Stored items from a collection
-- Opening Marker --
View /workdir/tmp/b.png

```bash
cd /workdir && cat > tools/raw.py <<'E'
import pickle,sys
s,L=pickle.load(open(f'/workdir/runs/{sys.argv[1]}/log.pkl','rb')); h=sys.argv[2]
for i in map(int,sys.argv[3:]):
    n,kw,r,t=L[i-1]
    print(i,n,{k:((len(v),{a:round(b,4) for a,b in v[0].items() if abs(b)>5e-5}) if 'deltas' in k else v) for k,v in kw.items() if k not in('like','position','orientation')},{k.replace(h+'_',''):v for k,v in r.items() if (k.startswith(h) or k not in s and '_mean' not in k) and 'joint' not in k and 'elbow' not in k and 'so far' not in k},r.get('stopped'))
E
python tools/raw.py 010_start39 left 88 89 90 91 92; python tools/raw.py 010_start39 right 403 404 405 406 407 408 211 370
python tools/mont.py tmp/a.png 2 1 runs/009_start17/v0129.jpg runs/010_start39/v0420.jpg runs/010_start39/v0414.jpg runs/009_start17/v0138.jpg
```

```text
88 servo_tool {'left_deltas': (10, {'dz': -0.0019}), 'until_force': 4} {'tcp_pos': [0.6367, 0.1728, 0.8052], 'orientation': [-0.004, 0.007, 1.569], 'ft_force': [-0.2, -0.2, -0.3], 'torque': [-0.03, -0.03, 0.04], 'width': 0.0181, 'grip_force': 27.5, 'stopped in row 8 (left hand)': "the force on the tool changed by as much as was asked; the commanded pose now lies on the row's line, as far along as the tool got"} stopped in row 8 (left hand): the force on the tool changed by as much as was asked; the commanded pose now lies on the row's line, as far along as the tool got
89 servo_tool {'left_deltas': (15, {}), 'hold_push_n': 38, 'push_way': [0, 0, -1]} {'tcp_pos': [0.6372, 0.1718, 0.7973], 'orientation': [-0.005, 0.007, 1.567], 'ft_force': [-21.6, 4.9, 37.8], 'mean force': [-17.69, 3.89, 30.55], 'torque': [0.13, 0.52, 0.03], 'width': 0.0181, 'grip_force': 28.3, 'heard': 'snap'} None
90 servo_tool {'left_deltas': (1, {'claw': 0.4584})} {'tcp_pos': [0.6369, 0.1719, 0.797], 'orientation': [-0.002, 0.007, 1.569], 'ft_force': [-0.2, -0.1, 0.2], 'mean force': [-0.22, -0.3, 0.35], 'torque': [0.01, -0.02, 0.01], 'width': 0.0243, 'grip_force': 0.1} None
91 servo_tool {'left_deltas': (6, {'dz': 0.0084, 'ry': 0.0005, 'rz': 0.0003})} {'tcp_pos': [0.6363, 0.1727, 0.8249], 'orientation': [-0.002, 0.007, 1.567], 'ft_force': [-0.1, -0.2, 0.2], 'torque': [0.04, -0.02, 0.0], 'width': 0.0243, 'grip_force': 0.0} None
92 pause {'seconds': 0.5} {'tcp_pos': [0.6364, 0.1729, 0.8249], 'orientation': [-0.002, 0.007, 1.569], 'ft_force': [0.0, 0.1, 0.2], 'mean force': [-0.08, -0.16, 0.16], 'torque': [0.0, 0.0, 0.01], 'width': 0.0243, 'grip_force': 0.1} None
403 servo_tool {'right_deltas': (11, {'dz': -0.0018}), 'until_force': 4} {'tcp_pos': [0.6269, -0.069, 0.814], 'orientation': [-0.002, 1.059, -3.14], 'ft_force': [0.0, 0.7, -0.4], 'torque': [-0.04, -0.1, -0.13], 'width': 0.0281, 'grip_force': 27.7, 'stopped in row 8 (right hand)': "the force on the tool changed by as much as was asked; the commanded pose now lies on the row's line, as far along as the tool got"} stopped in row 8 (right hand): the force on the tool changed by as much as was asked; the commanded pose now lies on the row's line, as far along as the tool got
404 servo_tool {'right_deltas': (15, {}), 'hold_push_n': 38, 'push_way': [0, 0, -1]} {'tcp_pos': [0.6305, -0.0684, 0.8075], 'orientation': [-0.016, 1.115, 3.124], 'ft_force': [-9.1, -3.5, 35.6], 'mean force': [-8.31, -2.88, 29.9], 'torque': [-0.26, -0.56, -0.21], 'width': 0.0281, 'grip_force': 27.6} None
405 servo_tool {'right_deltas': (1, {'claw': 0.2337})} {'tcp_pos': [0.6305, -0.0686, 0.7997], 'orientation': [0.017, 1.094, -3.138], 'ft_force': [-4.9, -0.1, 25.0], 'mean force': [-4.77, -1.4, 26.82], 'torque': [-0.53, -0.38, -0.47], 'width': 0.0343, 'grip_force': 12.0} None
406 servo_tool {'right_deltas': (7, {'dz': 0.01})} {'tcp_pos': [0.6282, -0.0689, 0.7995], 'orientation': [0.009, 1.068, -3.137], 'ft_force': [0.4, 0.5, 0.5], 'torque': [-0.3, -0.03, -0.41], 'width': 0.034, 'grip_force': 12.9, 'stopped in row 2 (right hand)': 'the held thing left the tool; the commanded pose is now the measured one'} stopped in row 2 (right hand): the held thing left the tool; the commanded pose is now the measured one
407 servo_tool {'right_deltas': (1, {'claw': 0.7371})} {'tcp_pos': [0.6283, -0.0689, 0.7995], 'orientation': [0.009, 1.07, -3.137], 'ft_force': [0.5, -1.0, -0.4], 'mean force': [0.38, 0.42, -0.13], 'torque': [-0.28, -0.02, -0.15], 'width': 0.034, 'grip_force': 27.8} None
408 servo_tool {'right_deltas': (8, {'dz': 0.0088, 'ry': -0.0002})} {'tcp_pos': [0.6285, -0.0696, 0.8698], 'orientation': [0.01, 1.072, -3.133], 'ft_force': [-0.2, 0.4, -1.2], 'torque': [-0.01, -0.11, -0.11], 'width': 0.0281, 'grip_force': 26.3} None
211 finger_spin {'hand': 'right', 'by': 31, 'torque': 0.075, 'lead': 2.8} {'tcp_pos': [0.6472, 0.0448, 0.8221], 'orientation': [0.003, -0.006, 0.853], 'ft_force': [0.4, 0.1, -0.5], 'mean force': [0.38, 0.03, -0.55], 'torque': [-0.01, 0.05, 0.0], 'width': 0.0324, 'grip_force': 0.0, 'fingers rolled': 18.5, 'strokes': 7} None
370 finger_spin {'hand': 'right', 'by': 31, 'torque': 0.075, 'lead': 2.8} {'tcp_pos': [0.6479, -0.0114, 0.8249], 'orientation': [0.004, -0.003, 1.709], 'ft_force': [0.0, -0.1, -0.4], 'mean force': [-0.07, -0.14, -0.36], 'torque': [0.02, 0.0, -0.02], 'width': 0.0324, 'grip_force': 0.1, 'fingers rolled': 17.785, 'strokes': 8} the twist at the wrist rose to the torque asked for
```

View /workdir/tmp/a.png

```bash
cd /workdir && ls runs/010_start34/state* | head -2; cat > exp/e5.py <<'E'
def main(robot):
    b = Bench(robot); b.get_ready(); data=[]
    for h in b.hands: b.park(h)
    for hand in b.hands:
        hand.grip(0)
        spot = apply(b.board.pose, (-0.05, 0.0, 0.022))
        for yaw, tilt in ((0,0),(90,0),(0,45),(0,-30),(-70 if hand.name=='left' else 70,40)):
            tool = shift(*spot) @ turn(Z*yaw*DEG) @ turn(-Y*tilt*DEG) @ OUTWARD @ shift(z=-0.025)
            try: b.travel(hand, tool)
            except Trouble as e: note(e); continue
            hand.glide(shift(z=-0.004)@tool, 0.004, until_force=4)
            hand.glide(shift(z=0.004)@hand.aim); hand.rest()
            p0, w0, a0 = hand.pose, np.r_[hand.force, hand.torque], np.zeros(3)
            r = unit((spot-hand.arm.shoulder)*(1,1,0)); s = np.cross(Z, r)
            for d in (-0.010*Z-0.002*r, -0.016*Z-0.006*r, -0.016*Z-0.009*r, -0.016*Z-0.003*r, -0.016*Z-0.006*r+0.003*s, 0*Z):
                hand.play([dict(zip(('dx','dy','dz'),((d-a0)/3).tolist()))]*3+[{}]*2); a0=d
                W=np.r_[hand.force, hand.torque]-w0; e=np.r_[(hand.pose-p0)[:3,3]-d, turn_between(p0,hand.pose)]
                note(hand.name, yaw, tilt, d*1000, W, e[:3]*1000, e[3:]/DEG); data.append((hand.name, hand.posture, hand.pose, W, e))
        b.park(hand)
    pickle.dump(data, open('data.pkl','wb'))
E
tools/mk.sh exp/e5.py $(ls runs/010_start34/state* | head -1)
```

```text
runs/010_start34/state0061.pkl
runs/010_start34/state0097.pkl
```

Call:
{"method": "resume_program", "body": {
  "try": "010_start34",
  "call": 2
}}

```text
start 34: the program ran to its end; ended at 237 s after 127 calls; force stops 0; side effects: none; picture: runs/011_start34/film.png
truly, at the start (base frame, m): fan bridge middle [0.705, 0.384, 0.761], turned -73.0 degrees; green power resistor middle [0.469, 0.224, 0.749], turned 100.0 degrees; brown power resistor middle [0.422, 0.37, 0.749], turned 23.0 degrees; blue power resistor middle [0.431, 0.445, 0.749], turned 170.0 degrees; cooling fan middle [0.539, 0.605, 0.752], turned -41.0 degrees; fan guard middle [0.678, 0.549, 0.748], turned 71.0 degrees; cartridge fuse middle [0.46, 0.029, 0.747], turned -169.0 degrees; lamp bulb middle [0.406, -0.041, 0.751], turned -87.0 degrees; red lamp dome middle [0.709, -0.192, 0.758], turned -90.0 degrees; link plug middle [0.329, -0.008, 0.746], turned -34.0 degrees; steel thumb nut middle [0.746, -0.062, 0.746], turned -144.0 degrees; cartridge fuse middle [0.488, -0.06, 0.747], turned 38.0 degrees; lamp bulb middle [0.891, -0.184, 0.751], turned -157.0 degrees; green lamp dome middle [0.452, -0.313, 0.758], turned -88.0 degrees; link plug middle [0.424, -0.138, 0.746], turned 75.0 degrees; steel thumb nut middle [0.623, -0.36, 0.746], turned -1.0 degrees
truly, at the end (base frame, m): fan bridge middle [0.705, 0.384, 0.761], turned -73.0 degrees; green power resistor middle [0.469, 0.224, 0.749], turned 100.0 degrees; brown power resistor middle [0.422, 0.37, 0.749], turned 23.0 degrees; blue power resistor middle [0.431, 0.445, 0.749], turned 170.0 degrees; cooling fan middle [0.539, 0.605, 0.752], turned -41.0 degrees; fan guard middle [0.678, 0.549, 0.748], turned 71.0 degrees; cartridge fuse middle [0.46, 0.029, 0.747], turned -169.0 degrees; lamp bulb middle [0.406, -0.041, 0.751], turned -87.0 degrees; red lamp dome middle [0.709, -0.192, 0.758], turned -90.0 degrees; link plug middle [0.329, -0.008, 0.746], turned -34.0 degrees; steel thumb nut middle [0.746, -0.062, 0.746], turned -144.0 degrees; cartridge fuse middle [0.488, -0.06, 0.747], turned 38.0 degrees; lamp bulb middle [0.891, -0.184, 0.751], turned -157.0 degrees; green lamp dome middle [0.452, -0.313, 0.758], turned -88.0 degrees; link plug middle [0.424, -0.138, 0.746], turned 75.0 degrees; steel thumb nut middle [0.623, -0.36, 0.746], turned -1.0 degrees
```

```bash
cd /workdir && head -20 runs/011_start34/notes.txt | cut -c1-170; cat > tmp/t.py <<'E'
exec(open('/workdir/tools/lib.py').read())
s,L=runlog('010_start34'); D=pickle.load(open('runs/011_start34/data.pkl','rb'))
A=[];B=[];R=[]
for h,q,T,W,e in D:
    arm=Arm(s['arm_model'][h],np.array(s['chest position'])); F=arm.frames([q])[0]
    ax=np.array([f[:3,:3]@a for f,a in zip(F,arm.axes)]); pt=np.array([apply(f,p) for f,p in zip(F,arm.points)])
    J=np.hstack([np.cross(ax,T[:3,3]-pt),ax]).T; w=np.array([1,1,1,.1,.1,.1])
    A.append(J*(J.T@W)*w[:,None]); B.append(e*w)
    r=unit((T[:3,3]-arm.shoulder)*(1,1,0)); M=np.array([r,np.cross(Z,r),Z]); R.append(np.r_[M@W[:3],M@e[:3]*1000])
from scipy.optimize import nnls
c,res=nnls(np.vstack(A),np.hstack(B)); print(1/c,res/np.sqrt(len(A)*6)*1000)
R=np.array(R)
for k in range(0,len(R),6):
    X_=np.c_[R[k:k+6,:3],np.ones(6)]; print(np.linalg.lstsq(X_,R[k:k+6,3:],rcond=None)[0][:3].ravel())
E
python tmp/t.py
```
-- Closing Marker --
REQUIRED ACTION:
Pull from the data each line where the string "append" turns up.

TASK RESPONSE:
                note(hand.name, yaw, tilt, d*1000, W, e[:3]*1000, e[3:]/DEG); data.append((hand.name, hand.posture, hand.pose, W, e))
    A.append(J*(J.T@W)*w[:,None]); B.append(e*w)
    r=unit((T[:3,3]-arm.shoulder)*(1,1,0)); M=np.array([r,np.cross(Z,r),Z]); R.append(np.r_[M@W[:3],M@e[:3]*1000])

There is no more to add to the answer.